By the time dessert arrived, he set his spoon down slowly, his voice dipping lower, carrying a shade of gravity.
"I feel as if... I have met you somewhere before."
Bach Lan faltered for a heartbeat.
It could have been an ordinary remark, yet in his gaze there was a thin veil of something unspoken, soft, pensive, edged with uncertainty, as if even he himself was unsure of the truth in his words.
She had felt it too. From the first moment they met, his face had struck her as both strange and familiar, like an ink stain blurred across a dream never clear enough to define, never faint enough to forget.
"You have eyes..." – He continued, his gaze lingering as though peering through layers of memory. – "That resemble someone I once knew."
"Who was it?" – Bach Lan asked before she could stop herself, forcing her voice to remain steady.
Trach Hien did not answer right away. He leaned back slightly, eyes drifting toward the night sky beyond the glass, where the city lights bled into the darkness like thousands of flickering candles set adrift.
"It was a woman, seldom spoken of." – He said at last, his voice carrying the quiet weight of someone half-speaking to himself. – "She was gentle, yet she endured so much.
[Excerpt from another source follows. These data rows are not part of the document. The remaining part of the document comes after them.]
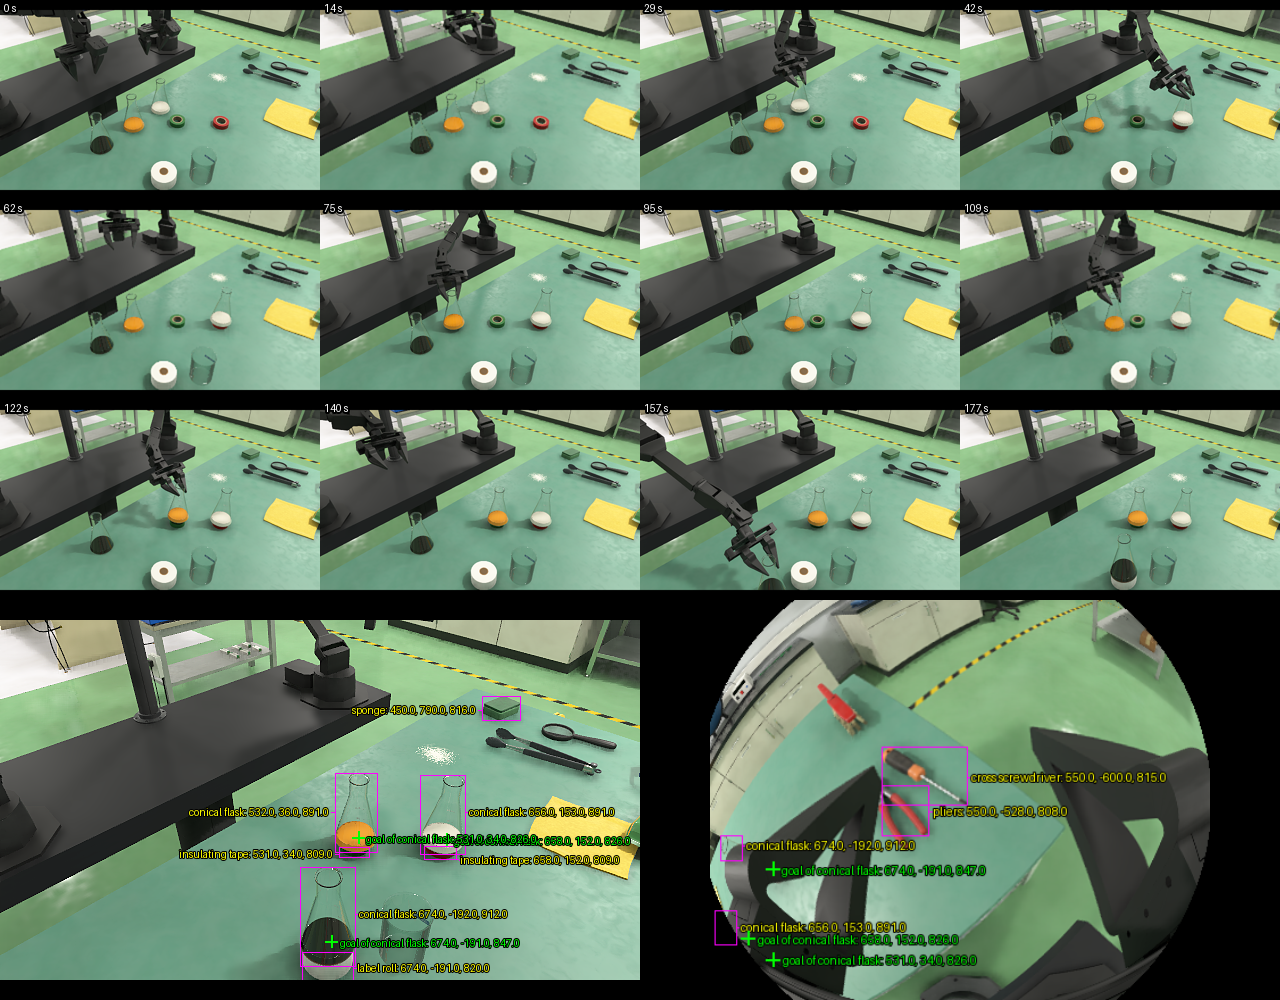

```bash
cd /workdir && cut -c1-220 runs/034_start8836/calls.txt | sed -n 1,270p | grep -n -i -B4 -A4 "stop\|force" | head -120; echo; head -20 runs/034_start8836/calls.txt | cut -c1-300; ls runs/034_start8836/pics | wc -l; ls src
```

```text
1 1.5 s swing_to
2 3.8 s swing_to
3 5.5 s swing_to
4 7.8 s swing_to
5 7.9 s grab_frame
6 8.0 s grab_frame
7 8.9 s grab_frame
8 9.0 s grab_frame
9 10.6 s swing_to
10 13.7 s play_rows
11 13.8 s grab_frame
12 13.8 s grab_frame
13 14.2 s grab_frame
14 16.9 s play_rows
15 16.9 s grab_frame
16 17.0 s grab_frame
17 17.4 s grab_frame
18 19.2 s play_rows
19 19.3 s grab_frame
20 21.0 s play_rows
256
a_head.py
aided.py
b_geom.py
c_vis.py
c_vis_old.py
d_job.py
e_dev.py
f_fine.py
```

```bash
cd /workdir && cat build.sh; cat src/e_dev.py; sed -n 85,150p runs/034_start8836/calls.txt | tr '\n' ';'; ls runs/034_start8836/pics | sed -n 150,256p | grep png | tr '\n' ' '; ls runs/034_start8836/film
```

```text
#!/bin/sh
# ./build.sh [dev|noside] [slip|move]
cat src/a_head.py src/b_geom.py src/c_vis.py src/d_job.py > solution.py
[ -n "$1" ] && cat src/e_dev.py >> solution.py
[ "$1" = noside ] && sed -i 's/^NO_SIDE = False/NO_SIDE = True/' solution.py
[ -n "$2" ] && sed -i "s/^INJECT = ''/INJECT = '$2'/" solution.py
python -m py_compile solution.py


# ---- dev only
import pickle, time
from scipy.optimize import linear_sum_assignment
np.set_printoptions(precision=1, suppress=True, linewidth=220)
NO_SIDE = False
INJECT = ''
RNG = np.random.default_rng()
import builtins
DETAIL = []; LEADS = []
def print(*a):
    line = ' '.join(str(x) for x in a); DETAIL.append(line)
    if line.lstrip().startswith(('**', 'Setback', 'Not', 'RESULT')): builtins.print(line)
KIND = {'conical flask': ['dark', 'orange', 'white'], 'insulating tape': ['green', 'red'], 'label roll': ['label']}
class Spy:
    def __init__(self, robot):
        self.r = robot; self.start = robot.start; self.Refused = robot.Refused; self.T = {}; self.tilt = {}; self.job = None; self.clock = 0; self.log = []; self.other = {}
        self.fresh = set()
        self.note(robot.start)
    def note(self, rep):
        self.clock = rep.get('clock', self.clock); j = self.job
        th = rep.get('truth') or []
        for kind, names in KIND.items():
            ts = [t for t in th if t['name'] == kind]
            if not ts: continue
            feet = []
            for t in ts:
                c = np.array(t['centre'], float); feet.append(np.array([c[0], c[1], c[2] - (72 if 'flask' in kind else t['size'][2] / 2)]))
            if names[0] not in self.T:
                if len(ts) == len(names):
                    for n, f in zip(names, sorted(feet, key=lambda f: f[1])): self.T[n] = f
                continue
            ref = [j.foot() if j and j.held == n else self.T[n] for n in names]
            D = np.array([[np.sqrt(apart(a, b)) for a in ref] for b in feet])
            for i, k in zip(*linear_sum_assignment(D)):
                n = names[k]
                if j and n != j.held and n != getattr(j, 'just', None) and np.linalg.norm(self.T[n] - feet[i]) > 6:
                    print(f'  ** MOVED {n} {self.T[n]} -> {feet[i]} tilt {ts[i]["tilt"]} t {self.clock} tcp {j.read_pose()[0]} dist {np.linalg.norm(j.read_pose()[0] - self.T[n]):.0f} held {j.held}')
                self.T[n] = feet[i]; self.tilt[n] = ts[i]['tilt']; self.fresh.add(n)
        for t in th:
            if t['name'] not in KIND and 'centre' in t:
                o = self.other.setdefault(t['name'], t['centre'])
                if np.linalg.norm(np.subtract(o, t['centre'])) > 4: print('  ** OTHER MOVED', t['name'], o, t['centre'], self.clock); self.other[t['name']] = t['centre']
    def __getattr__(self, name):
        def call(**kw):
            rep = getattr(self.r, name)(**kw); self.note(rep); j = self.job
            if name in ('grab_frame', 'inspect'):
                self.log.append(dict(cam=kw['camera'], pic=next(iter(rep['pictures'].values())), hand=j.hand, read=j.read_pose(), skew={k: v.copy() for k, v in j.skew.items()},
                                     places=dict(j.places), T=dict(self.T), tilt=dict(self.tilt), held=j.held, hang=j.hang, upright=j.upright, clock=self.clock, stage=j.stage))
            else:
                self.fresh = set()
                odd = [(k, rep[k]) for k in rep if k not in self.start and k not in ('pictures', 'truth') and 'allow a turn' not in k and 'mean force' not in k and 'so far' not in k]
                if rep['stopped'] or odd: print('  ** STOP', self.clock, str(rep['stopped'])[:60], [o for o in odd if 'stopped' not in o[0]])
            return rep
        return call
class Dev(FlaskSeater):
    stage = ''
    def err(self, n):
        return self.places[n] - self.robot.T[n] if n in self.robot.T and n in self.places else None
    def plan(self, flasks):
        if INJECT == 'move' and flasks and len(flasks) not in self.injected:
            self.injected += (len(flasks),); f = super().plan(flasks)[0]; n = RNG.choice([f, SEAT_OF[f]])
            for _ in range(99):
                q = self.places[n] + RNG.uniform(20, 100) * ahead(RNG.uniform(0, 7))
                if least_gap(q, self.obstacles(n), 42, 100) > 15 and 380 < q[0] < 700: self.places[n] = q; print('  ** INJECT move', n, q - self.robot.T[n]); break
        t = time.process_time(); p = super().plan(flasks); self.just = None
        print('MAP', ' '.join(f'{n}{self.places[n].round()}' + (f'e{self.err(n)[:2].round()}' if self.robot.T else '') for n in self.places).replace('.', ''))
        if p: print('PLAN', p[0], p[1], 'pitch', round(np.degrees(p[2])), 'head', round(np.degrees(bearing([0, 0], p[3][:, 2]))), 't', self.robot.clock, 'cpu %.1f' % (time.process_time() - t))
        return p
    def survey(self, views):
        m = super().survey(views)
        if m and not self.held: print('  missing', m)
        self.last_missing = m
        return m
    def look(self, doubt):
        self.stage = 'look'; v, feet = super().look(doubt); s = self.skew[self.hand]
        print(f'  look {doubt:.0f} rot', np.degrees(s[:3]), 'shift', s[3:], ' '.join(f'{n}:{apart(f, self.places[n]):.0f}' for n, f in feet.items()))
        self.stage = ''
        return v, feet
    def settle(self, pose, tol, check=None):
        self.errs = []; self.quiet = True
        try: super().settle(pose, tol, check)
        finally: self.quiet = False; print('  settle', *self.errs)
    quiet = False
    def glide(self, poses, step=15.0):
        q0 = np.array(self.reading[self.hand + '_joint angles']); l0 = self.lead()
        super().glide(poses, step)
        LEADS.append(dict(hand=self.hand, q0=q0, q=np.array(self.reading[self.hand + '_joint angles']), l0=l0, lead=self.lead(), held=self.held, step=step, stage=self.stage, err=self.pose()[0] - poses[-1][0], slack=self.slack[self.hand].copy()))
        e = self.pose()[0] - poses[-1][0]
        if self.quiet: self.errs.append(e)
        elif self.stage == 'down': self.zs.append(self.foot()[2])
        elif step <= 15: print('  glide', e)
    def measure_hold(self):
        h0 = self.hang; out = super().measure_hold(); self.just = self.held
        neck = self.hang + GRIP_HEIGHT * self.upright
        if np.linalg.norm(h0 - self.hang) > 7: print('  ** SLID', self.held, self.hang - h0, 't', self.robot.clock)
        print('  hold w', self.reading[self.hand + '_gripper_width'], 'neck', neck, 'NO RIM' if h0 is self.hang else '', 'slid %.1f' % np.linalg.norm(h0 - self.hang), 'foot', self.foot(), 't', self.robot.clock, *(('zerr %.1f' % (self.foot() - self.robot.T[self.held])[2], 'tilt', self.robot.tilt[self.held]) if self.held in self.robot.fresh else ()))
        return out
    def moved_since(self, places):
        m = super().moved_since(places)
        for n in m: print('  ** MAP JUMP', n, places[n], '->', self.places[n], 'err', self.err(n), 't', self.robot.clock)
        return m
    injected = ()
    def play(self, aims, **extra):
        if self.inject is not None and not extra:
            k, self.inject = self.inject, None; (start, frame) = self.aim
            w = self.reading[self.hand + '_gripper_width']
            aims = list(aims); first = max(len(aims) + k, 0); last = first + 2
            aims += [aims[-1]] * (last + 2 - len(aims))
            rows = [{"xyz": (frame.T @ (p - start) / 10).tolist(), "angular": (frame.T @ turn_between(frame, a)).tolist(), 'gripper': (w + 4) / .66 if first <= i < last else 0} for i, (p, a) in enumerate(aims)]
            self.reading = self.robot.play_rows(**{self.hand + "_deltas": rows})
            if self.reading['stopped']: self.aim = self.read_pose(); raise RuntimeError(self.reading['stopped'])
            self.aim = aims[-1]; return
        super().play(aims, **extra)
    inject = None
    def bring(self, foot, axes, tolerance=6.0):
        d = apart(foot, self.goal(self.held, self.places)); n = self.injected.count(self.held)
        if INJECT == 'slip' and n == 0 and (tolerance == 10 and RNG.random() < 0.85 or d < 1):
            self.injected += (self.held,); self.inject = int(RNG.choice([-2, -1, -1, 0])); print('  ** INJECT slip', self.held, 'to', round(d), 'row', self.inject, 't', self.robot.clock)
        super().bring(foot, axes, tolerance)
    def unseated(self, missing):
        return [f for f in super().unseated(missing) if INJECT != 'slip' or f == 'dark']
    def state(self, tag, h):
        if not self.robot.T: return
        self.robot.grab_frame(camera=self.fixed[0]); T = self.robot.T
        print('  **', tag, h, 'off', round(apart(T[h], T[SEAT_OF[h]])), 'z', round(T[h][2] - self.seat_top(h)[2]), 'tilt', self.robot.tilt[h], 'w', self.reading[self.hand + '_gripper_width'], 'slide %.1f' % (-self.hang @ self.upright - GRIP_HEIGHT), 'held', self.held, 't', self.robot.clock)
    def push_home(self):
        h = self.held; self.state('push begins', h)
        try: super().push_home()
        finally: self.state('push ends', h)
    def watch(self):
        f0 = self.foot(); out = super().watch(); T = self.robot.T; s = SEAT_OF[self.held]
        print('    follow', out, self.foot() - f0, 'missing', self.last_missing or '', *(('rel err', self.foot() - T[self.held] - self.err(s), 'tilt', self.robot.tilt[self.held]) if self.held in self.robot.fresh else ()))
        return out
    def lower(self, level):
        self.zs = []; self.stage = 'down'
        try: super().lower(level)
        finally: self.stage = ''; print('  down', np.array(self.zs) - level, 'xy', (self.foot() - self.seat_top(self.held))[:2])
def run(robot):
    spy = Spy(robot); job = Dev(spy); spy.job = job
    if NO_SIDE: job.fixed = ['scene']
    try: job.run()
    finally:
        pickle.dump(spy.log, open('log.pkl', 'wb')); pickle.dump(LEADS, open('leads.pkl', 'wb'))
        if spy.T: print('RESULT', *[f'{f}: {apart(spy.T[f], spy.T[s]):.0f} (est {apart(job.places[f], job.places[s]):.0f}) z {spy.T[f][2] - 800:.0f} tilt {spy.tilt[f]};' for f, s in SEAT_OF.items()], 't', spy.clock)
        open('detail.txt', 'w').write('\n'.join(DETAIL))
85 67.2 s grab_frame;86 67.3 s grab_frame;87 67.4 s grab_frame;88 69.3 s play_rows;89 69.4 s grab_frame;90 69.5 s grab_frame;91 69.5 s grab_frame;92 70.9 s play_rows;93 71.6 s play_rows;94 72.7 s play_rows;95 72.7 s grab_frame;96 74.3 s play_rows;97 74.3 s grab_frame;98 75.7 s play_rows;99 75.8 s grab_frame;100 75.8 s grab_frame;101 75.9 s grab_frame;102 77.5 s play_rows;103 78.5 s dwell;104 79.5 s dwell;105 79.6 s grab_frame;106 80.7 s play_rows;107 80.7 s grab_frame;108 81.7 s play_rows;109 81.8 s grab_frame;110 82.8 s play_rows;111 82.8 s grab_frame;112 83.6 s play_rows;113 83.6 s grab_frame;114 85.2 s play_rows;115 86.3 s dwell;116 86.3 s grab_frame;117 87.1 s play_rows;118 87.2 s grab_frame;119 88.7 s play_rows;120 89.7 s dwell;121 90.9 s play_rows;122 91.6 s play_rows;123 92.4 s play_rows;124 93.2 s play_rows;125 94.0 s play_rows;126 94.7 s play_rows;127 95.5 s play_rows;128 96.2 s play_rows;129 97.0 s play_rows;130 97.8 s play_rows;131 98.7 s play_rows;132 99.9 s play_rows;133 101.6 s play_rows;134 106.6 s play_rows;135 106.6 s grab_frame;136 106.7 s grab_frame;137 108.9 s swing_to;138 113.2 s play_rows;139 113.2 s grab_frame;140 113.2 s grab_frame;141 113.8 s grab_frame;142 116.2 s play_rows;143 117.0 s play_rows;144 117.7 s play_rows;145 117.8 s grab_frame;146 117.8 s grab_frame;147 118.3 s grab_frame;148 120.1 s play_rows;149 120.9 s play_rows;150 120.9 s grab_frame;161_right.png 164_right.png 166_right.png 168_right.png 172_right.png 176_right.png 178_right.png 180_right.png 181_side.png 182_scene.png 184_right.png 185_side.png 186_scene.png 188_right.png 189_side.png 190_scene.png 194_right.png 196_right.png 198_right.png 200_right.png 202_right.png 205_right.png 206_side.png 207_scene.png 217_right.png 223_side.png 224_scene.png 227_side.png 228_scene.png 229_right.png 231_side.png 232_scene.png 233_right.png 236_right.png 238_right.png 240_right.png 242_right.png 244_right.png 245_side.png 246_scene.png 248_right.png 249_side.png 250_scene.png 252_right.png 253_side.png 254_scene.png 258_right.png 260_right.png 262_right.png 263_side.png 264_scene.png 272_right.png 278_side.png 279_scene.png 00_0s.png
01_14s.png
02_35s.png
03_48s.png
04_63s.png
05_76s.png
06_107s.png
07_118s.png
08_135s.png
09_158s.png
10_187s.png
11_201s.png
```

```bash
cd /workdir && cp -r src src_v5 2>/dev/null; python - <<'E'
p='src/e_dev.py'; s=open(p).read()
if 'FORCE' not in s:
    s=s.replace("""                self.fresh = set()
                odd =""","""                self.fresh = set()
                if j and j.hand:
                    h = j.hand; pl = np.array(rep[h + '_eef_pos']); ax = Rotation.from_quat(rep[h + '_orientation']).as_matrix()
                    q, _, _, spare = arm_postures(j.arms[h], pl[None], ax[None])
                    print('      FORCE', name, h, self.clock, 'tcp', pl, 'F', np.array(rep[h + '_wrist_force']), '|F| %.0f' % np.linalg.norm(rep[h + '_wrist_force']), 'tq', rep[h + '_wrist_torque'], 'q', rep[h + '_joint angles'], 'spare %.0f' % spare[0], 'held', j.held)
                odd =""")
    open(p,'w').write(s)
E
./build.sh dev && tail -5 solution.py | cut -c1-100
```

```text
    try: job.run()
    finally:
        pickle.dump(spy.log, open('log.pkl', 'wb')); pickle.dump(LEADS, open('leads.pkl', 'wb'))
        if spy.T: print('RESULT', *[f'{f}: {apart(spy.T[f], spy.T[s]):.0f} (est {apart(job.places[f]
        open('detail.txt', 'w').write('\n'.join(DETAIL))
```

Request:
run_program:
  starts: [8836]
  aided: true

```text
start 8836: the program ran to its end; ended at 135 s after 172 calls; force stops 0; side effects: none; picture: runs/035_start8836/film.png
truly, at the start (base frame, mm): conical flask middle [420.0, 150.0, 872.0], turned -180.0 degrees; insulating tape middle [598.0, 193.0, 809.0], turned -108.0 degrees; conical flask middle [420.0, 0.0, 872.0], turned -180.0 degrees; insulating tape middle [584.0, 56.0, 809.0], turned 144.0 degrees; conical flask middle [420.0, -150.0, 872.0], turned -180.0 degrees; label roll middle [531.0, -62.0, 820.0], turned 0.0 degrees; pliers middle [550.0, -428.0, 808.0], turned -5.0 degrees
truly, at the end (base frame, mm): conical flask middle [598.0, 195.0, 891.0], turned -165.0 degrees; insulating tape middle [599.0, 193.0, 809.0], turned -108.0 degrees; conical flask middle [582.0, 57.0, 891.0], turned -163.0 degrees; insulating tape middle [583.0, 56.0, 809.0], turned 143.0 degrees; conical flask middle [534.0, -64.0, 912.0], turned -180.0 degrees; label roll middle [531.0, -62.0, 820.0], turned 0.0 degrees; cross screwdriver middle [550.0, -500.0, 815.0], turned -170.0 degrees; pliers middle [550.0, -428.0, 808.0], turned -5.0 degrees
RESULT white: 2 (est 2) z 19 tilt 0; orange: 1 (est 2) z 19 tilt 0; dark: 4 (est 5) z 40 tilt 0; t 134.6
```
Some would call that endurance a virtue. Others might see it as weakness."
He never mentioned a name, never used the word "mother." Yet every syllable felt like the faint creak of a locked chest being opened, just enough to reveal that inside lay something old, something fragile, something that mattered deeply.
"She left quietly. Without sound. Without leaving anything behind. Only a pair of eyes... eyes very much like yours that still appear in my memory, hazy as a candle in the wind."
Bach Lan could not hide the tremor in her expression. She sat in silence, uncertain whether comfort or stillness was the better response. Part of her was moved by his story, another part felt as though she had been led into a labyrinth with no clear way out.
Trach Hien smiled then. It was not bitter, not forced, just a faint curve of the lips so delicate that one could not tell if it belonged to sorrow or calm acceptance.
"You must think I am sentimental." – He said, his gaze returning to hers. – "But it is strange. I rarely speak of such things, yet from the first moment I met you, I felt... compelled to open up. As if something long buried had been stirred back to life."
"I..." – Bach Lan's voice faltered, unsure. – "I don't know what to say. But thank you for telling me."
"I apologize if it made you uncomfortable." – His tone remained gentle, steady. – "It is only that I don't often have the chance to remember what has been lost."
Bach Lan gave a small nod, her heart softening in ways she herself could not explain. The man before her did not resemble those who paraded their sorrows for pity. He spoke little, yet enough to spark curiosity, enough to draw her in against her will, into something elusive but impossible to ignore.
It felt as though, between them, an invisible thread had begun to weave itself drawn not from the present, but from some past, or perhaps from a dream only she had ever seen.